This zucchini pancake recipe is inspired by a popular dish in Turkey called mucver (pronounced moosh-vair).
This version is slightly different, with the addition of crumbled feta cheese and fresh dill. I also added grated carrots, fresh thyme, lemon zest and honey.
I think zucchini pancakes should be the size of a traditional American pancake, so I made them twice as big as the recipe called for, using ¼ cup batter for each one. For appetizers, you could make them smaller, and they'd be perfect as two-bite pancakes. (Use 1 tablespoon batter each.)
For this recipe, you will need about three large zucchini and two large carrots. Measure after you shred the vegetables, and squeeze out any excess moisture.
The original New York Times recipe says to make sure the zucchini is well drained before mixing all the ingredients. This ensures a crispy but tender pancake every time.
My recipe removes the seeds in the middle to keep the pancake from becoming too mushy. Use your food processor shredder to make easy work of grating the zucchini and carrots. A box grater will work just fine, too.
If your zucchini is ultra-fresh, leave the skin on, as the green color will make beautiful pancakes with the orange carrots. Serve with whipped feta and yogurt sauce at the table. Add a drizzle of honey over the top, if you like.
Contact Lorraine Fina Stevenski at email@example.com.

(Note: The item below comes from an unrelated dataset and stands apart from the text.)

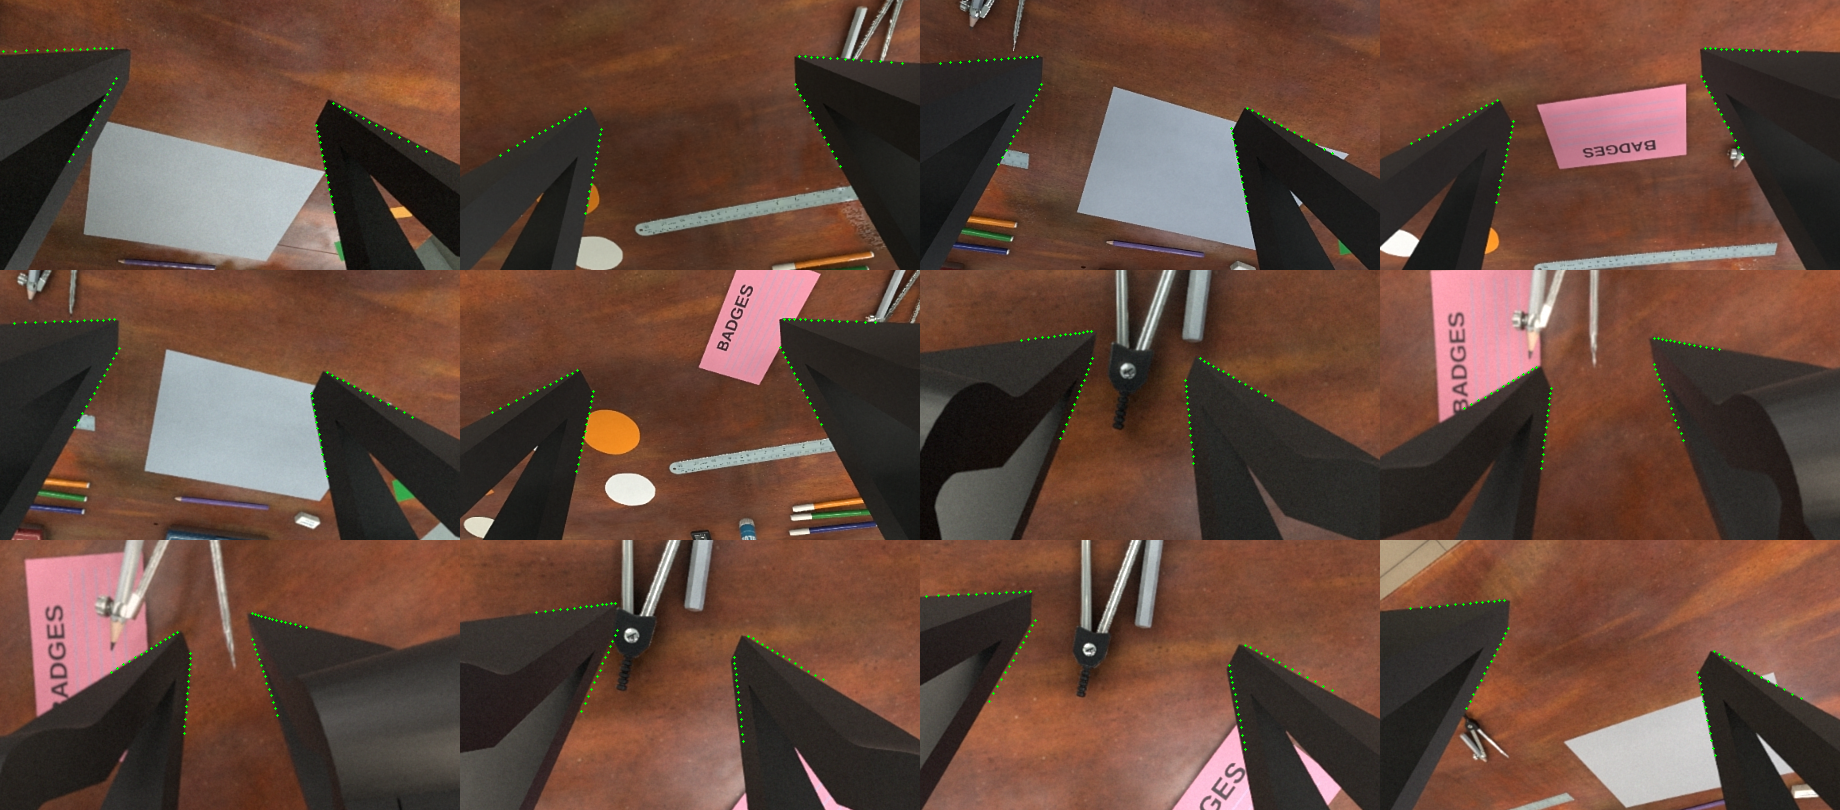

Turkish Feta Zucchini and Carrot Pancakes
3 cups shredded zucchini
1 cup shredded carrots
3 large eggs, beaten
½ cup all-purpose flour
½ teaspoon fine sea salt
½ teaspoon freshly grated black pepper
1 tablespoon olive oil
1 cup crumbled feta cheese
½ cup finely chopped green onions, white and green parts
2 tablespoons fresh thyme leaves
1 tablespoon fresh Italian parsley, finely minced
1 tablespoon honey
Zest of 1 lemon
1 teaspoon baking powder
¼ cup canola oil, or more if needed
For the sauce:
1 cup plain Greek yogurt
½ cup crumbled feta cheese
Zest of 1 lemon
1 tablespoon honey, or more to top and serve
¼ cup finely minced green onions, white and green parts
1 tablespoon finely minced Italian parsley
Cut each zucchini in half lengthwise. With a small spoon, scoop out the seeds in the middle and discard. Wipe dry with a paper towel. Grate the zucchini with a box grater or food processor grating blade. Remove to a paper towel and squeeze out the excess moisture. Place in a large mixing bowl.
Peel and grate the carrots, then add to the mixing bowl.
Set a rack in a half-sheet pan for the pancakes. To the mixing bowl with the zucchini and carrots, stir in the beaten eggs with a fork and mix well. Stir in the flour, salt, pepper, olive oil, feta, green onions, thyme, parsley, honey and lemon zest, mixing well. Add the baking powder and then mix well again. Use the batter immediately or the zucchini will become too watery.
In a 12-inch nonstick skillet, add the canola oil and heat on high until shimmering. Place heaping ¼-cup scoops of batter in the pan, about four per batch, separated by at least 1 inch. Slightly flatten each pancake.
Shallow fry on each side until nicely browned and puffed. Add more oil if needed and repeat with the remaining batter. Place the cooked pancakes on the rack in the sheet pan. Serve hot or keep warm in the oven until ready to serve.
Make the sauce: To the bowl of a small food processor, add the yogurt, feta, lemon zest and honey. Process just until smooth. Remove to a serving bowl and stir in the green onions and parsley. Cover and refrigerate until ready to serve. You can drizzle more honey over the top when ready to serve.
Makes about 10 pancakes and 1 ½ cups sauce.